What Is a Healthy Relationship?

Talking to Your Children About Relationships

Part of being a teenager is exploring new relationships. This is exciting for teens, but can be scary for parents, who don’t want to see their kids get hurt. Relationships can be supportive and help people learn more about themselves. They can also be difficult, frustrating, and even unhealthy. Your teen needs your help learning about the differences between healthy and unhealthy relationships.

Share your values.

You can help your teen understand what it means to be in a healthy relationship. By talking to your teen about respect, healthy relationships, and what your teen wants out of his/her relationships, you can help your teen stay away from or get out of an unhealthy relationship.

Talk with your teen about what you want for him or her:

  • “I want you to have a boyfriend/girlfriend who respects you.”
  • “I want you to have a boyfriend/girlfriend you feel really comfortable being around.”
  • “I want you to enjoy your relationship with your boyfriend/girlfriend and enjoy fulfilling and healthy relationships with other people who care for you.”

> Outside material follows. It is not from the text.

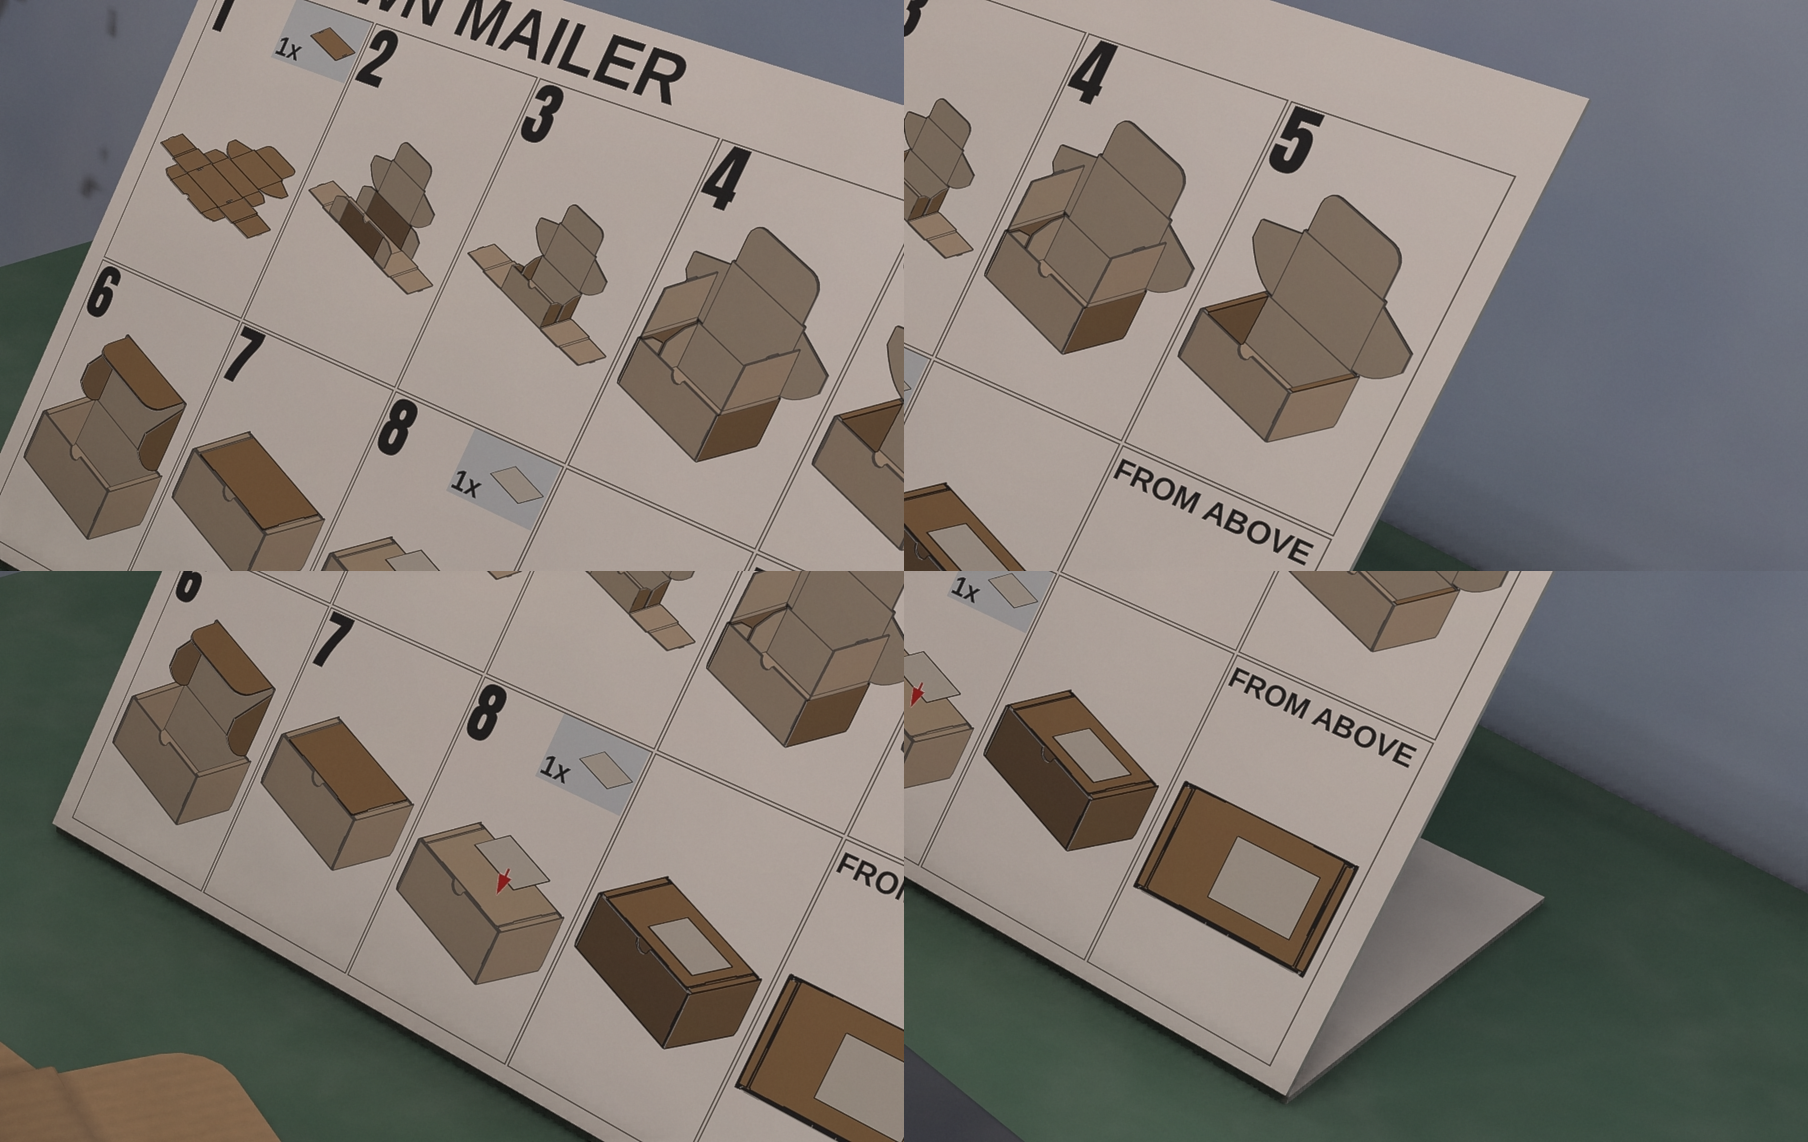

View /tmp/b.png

Ask about what’s important to your teen.

Here are some questions you can ask your teen to get started talking about relationships:

  • What would your ideal relationship be like?
  • What are you looking for in a boyfriend/girlfriend?
  • What comes to your mind when you think of real love?
  • What do you think an abuse relationship would look and feel like?
  • Do you know anyone who has a healthy relationship? What about an unhealthy relationship? Why do you think their relationship is healthy/unhealthy?

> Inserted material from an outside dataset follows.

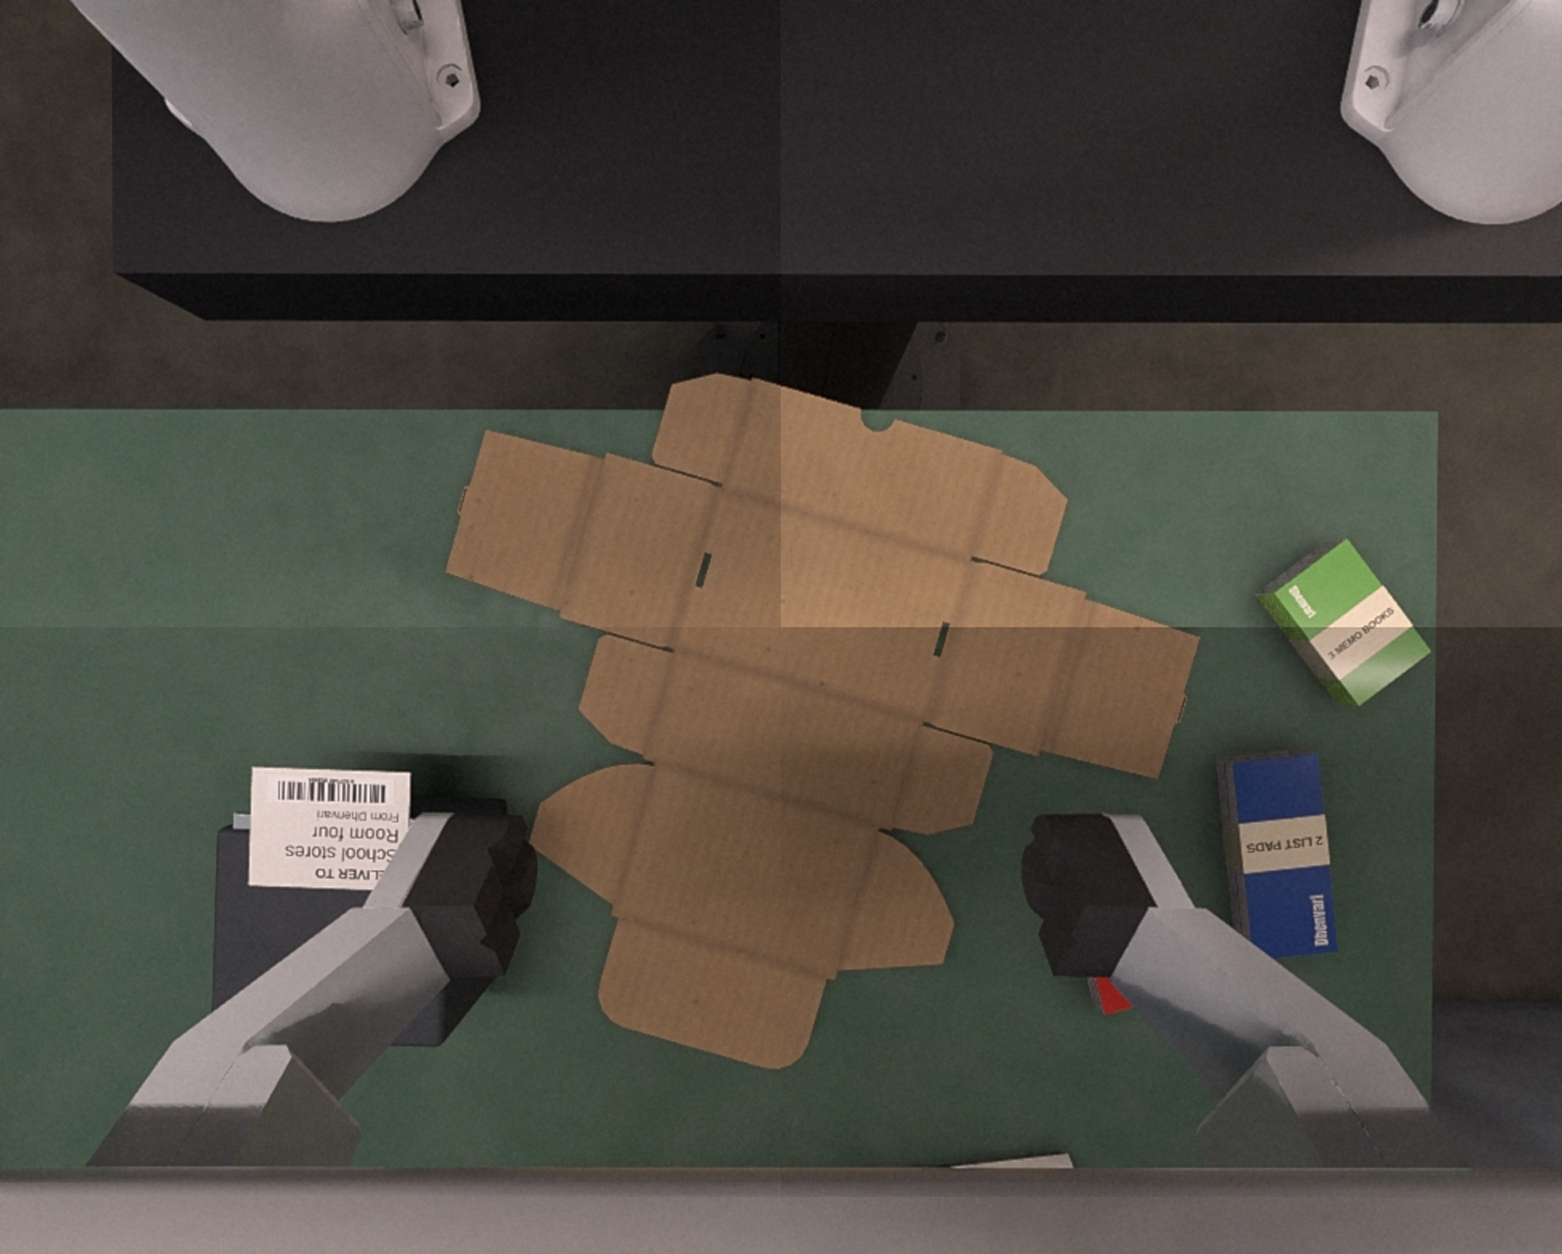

By sharing your values and listening to what’s important to your teen, you can help your teen think about what she or he really wants in a relationship.

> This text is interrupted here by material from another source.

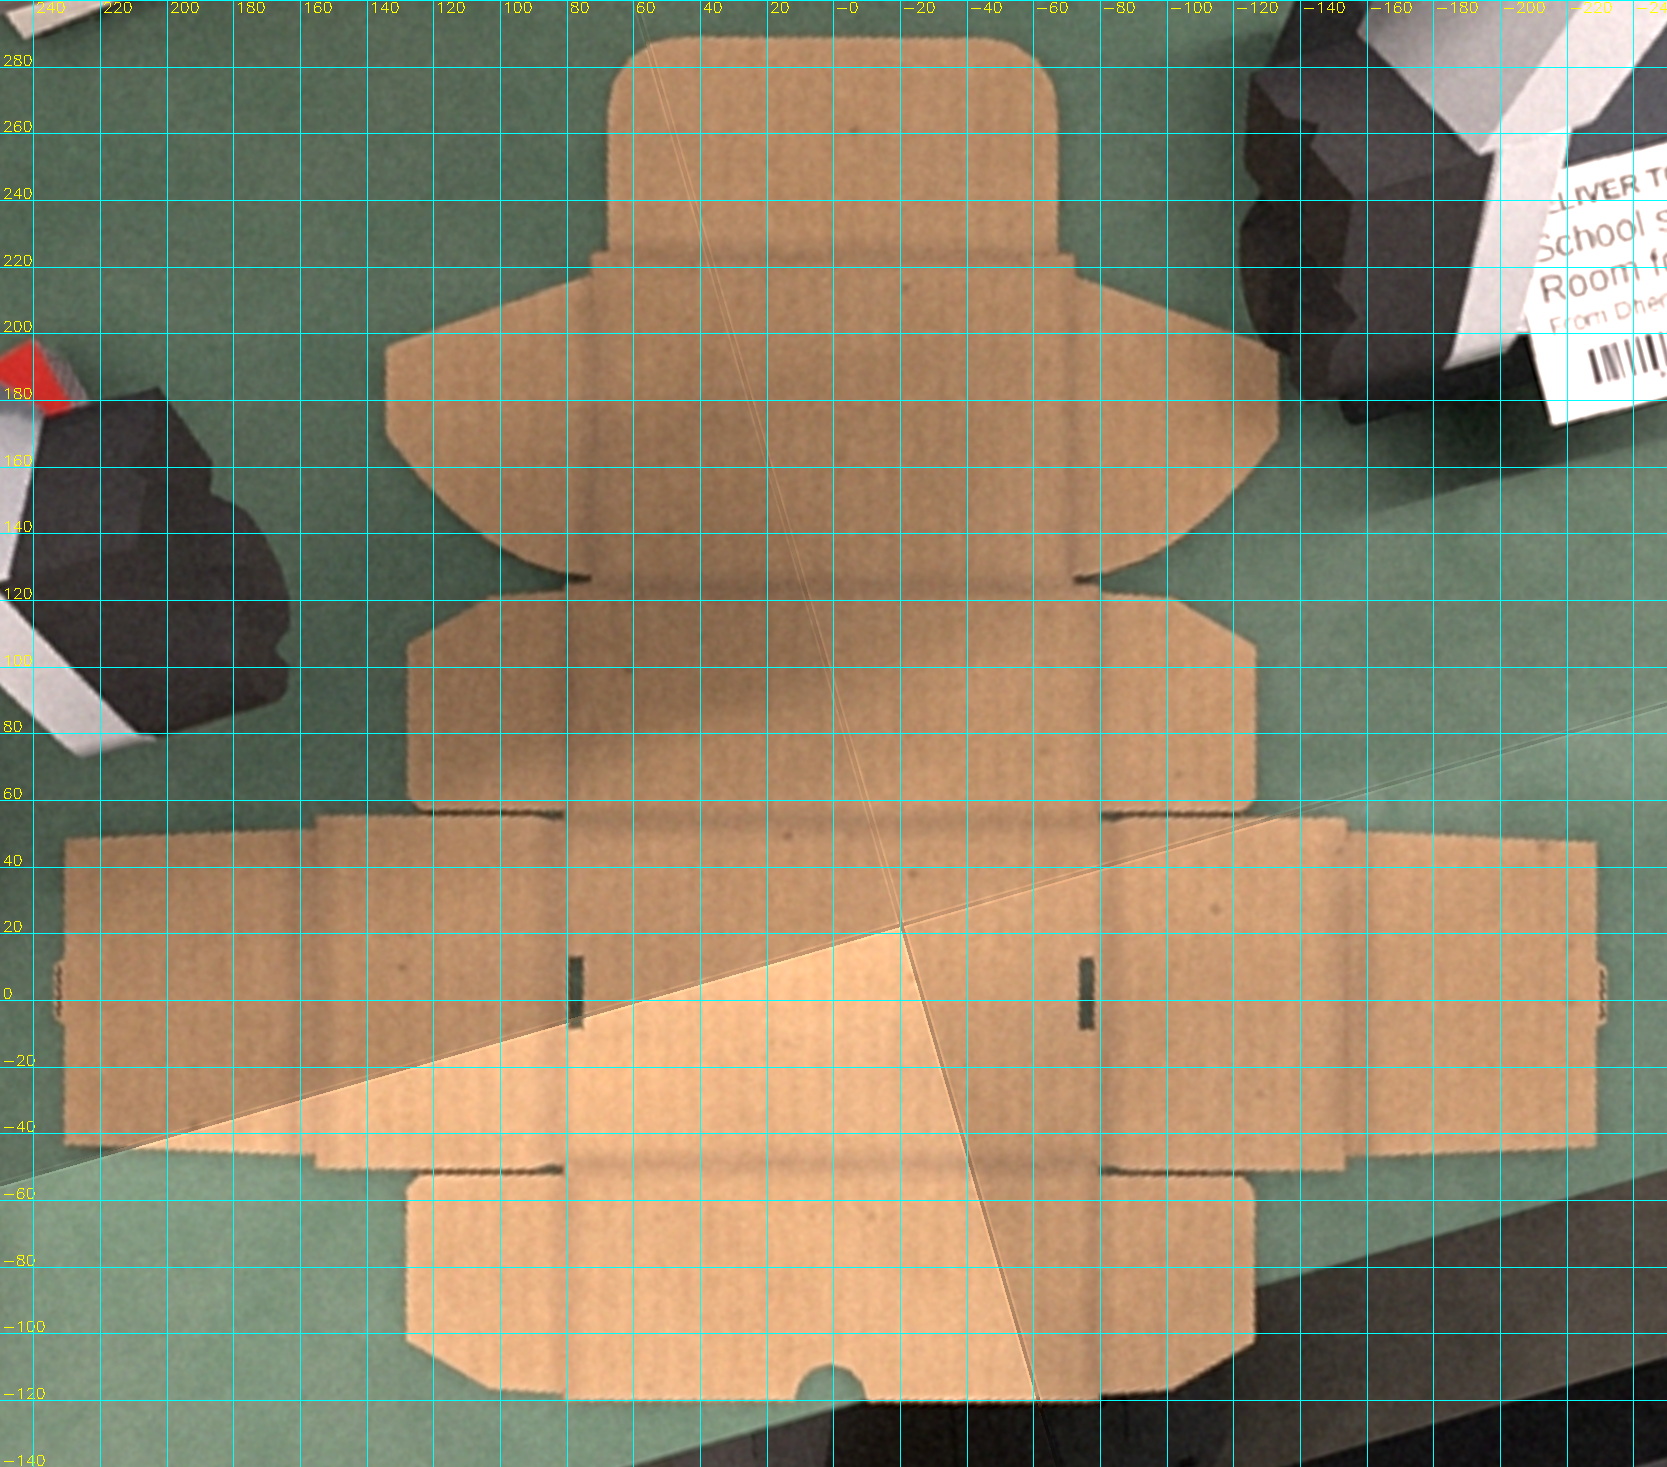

Here are some resources to help you talk with your teen about healthy vs. unhealthy relationships:

Bullying + peer pressure

It is important for your teen to also understand what a healthy friendship looks like, especially during adolescence when peer pressure and bullying are common. In fact, almost thirty percent of U.S. students in grades 6-12 experience bullying. Here are some resources to help you talk to your teen about peer pressure and bullying:

LGBTQ youth

Lesbian, Gay, Bisexual, Transgender, and Questioning (LGBTQ) youth are twice as likely as their peers to say they have been physically assaulted and kicked or shoved at school. Twenty-six percent of LGBTQ youth say one of their biggest problems is not feeling accepted by their family. Clearly, it’s important for youth to feel supported and accepted by their families, but navigating how to support your teen - whether they are out or thinking about coming out - can be tricky.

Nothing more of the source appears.